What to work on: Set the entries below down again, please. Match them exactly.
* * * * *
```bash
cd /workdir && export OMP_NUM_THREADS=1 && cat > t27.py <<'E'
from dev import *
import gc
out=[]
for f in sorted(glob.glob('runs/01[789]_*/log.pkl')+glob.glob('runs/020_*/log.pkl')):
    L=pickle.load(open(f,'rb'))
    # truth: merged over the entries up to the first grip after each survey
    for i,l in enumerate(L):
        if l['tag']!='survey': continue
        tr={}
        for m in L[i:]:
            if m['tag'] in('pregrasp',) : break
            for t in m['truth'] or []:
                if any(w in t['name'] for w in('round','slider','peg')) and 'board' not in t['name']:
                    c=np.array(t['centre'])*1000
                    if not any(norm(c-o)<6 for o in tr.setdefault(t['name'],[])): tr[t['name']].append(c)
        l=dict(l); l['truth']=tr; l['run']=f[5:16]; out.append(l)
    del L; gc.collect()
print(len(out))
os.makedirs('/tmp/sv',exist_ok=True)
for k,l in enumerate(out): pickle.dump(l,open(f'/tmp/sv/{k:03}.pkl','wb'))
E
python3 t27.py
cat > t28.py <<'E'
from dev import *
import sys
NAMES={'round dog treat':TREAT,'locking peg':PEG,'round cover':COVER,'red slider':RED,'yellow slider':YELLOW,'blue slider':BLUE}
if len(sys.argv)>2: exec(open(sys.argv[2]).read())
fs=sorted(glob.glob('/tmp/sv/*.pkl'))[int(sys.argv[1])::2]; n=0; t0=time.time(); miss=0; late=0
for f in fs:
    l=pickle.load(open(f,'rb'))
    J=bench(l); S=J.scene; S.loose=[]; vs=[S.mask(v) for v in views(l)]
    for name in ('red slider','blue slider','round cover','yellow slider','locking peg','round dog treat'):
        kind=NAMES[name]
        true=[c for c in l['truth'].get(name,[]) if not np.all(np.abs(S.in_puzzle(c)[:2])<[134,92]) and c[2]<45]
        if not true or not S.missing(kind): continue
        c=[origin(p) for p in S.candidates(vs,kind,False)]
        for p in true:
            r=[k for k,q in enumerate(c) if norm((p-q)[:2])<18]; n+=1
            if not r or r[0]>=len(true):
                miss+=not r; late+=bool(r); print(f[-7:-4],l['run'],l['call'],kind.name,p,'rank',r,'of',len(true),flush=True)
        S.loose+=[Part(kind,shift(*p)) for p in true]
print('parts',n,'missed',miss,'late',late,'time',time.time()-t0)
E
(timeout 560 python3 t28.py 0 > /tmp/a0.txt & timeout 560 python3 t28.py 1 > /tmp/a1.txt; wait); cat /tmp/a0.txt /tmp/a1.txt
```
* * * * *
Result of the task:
```bash
cd /workdir && export OMP_NUM_THREADS=1 && cat > t27.py <<'E'
from dev import *
import gc
out=[]
for f in sorted(glob.glob('runs/01[789]_*/log.pkl')+glob.glob('runs/020_*/log.pkl')):
    L=pickle.load(open(f,'rb'))
    # truth: merged over the entries up to the first grip after each survey
    for i,l in enumerate(L):
        if l['tag']!='survey': continue
        tr={}
        for m in L[i:]:
            if m['tag'] in('pregrasp',) : break
            for t in m['truth'] or []:
                if any(w in t['name'] for w in('round','slider','peg')) and 'board' not in t['name']:
                    c=np.array(t['centre'])*1000
                    if not any(norm(c-o)<6 for o in tr.setdefault(t['name'],[])): tr[t['name']].append(c)
        l=dict(l); l['truth']=tr; l['run']=f[5:16]; out.append(l)
    del L; gc.collect()
print(len(out))
os.makedirs('/tmp/sv',exist_ok=True)
for k,l in enumerate(out): pickle.dump(l,open(f'/tmp/sv/{k:03}.pkl','wb'))
E
python3 t27.py
cat > t28.py <<'E'
from dev import *
import sys
NAMES={'round dog treat':TREAT,'locking peg':PEG,'round cover':COVER,'red slider':RED,'yellow slider':YELLOW,'blue slider':BLUE}
if len(sys.argv)>2: exec(open(sys.argv[2]).read())
fs=sorted(glob.glob('/tmp/sv/*.pkl'))[int(sys.argv[1])::2]; n=0; t0=time.time(); miss=0; late=0
for f in fs:
    l=pickle.load(open(f,'rb'))
    J=bench(l); S=J.scene; S.loose=[]; vs=[S.mask(v) for v in views(l)]
    for name in ('red slider','blue slider','round cover','yellow slider','locking peg','round dog treat'):
        kind=NAMES[name]
        true=[c for c in l['truth'].get(name,[]) if not np.all(np.abs(S.in_puzzle(c)[:2])<[134,92]) and c[2]<45]
        if not true or not S.missing(kind): continue
        c=[origin(p) for p in S.candidates(vs,kind,False)]
        for p in true:
            r=[k for k,q in enumerate(c) if norm((p-q)[:2])<18]; n+=1
            if not r or r[0]>=len(true):
                miss+=not r; late+=bool(r); print(f[-7:-4],l['run'],l['call'],kind.name,p,'rank',r,'of',len(true),flush=True)
        S.loose+=[Part(kind,shift(*p)) for p in true]
print('parts',n,'missed',miss,'late',late,'time',time.time()-t0)
E
(timeout 560 python3 t28.py 0 > /tmp/a0.txt & timeout 560 python3 t28.py 1 > /tmp/a1.txt; wait); cat /tmp/a0.txt /tmp/a1.txt
```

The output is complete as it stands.